- A pair of tuberous breasts displaying typical characteristics such as minimal breast tissue and enlarged, puffy areola
- Specialty: Plastic surgery
- Complications: low milk production
- Usual onset: puberty
- Duration: life
- Prognosis: benign
- Frequency: unknown

= Tuberous breasts =

Tuberous breasts (or tubular breasts) are a result of a congenital abnormality of the breasts which can occur in both men and women (also see Hypoplasia), one breast or both. During puberty breast development is stymied and the breasts fail to develop normally and fully. The exact cause of this is as yet unclear; however, a study in 2011 of the cells in the breasts of both males and females with tubular breasts suggested a genetic link in a disorder of collagen deposition. The condition is thought to affect one to five percent of breast augmentation patients; however, the proportion of the general population affected is unknown as surgery is not always sought.

==Background==
The tuberous breast deformity was first described by Rees and Aston in 1976 following which a method of classifying the severity was developed.

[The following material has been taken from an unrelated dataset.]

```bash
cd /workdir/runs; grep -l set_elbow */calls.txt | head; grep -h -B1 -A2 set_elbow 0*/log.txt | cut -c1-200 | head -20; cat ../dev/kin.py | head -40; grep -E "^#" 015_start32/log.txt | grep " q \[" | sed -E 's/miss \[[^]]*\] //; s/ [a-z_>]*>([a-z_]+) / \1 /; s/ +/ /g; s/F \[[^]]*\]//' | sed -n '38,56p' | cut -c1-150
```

The surgical classifications refer to which areas of the breast are affected and is divided into three grades; mainly in the inferomedial quadrant (Grade I); in the two inferior quadrants (Grade II); or affecting the whole breast (Grade III).

This condition is also known as constricted breasts, tubular breasts, or herniated areolar complexes.

==Effects==
Tuberous breasts are not simply small or underdeveloped breasts. The effect of the condition on the appearance of the breast can range from mild to severe, and typical characteristics include enlarged, puffy areola, unusually wide spacing between the breasts, minimal breast tissue, sagging, higher than normal breast fold, and narrow base at the chest wall. The condition can cause low milk supply in breastfeeding women. However, other physical aspects of fertility and pregnancy are not affected by the condition.

==Treatment==
The appearance of tuberous breasts can potentially be changed through surgical procedures, including the tissue expansion method, use of autologous fat grafting and breast implants. Depending on the extent of the tuberous breasts, a surgeon will release the constricted tissue and create a new breast fold.

The procedure to change the appearance of tuberous breasts can be more complicated than a regular breast augmentation, and some plastic surgeons have specialist training in tuberous breast augmentation. A less complicated single-stage approach using saline implants can also provide a similar result. As treatment for tuberous breasts is desired for some women, referral for treatment under the National Health Service may be possible in the United Kingdom. For those seeking non-surgical solutions, counseling may be recommended as a way of coming to terms with body image.